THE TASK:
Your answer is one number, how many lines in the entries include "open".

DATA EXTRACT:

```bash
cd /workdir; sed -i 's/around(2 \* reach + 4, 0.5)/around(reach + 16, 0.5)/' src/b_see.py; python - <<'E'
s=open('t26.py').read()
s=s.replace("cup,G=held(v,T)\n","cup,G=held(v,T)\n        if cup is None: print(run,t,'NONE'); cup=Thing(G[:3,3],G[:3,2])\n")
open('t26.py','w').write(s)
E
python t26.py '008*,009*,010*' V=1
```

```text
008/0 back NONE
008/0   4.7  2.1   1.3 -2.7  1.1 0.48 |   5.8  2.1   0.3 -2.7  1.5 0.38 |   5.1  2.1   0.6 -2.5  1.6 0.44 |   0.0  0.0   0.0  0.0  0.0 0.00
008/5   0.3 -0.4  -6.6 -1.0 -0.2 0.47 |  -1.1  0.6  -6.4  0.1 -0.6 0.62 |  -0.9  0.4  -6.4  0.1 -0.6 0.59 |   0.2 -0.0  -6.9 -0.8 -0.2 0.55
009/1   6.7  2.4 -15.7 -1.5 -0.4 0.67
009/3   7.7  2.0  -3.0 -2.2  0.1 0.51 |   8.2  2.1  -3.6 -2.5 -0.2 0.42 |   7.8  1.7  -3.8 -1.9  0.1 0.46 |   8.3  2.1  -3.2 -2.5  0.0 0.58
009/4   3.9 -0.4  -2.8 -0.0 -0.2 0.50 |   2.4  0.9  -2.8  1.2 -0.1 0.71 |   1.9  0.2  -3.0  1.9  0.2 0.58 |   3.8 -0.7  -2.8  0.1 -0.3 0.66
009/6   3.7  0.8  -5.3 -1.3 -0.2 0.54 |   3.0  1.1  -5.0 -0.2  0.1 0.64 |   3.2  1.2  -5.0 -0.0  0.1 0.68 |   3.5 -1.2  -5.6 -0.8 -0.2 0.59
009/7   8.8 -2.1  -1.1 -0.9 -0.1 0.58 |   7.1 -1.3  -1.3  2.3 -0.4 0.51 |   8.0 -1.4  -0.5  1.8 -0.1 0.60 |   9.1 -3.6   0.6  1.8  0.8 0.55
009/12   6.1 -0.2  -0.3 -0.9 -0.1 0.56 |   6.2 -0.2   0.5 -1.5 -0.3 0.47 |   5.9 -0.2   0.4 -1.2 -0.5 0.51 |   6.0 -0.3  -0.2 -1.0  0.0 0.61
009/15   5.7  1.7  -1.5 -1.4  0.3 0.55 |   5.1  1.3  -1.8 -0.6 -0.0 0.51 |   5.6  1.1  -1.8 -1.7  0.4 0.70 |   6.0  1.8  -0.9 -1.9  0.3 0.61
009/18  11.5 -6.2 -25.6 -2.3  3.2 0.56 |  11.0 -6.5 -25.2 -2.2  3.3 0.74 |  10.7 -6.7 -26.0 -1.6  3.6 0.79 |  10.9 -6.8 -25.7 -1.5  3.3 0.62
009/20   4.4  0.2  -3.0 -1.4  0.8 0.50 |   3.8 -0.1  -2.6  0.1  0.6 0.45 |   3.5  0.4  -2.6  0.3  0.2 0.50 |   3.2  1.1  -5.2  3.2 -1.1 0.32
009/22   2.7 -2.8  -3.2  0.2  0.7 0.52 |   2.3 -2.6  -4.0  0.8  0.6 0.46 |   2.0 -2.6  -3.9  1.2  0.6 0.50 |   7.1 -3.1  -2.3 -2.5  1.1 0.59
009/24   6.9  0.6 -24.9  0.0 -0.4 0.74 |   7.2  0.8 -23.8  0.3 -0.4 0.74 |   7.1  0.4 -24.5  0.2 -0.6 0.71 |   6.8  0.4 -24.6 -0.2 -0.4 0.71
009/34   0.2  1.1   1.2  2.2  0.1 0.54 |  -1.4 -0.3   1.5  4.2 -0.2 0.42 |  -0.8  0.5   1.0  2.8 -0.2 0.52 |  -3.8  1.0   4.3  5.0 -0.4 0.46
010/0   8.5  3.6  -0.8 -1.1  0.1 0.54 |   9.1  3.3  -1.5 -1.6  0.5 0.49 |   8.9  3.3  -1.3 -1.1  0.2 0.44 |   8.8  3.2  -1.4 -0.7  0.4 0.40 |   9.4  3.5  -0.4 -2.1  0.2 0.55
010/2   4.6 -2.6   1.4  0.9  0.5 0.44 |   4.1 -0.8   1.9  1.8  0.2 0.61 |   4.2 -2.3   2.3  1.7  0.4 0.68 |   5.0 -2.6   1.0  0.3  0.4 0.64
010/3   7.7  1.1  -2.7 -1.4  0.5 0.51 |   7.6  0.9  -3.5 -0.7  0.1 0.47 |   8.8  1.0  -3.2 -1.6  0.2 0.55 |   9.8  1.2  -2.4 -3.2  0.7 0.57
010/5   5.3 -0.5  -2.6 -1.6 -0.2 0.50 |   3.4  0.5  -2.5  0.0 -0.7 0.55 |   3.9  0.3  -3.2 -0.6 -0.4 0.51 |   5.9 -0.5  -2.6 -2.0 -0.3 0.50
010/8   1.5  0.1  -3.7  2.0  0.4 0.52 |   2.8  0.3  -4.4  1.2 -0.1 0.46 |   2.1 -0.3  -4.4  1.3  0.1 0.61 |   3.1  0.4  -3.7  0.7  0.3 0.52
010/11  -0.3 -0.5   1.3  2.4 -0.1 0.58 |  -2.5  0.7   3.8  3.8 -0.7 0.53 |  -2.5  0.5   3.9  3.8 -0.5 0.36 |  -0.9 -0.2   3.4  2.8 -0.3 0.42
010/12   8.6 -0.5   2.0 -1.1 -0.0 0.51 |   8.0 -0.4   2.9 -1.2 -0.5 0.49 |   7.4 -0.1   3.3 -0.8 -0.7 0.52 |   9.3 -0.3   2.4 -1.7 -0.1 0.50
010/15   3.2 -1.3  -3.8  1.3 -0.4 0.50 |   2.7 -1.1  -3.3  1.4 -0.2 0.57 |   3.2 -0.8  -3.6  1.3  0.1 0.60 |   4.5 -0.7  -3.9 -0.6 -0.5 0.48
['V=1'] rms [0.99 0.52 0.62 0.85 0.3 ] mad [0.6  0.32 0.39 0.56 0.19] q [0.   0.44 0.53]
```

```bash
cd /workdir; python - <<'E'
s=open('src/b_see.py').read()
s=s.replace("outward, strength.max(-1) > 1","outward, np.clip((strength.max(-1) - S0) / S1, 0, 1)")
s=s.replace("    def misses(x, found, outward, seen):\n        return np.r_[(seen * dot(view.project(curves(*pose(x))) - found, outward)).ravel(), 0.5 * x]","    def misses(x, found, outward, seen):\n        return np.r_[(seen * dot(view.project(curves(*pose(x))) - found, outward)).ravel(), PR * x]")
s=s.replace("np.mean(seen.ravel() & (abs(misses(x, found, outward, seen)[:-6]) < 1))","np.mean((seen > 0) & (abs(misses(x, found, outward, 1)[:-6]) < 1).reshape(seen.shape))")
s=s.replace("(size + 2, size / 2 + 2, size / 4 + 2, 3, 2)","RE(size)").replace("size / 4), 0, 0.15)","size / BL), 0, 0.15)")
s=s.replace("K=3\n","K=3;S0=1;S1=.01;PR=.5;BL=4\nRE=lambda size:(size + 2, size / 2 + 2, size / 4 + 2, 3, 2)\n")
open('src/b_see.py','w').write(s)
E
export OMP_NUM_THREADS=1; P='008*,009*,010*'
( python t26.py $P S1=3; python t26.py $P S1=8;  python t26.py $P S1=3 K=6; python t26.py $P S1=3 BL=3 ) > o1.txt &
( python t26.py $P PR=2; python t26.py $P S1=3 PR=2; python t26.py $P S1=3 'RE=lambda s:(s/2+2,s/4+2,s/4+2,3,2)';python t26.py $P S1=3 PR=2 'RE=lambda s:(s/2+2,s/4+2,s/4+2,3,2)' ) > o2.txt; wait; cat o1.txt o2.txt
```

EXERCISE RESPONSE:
4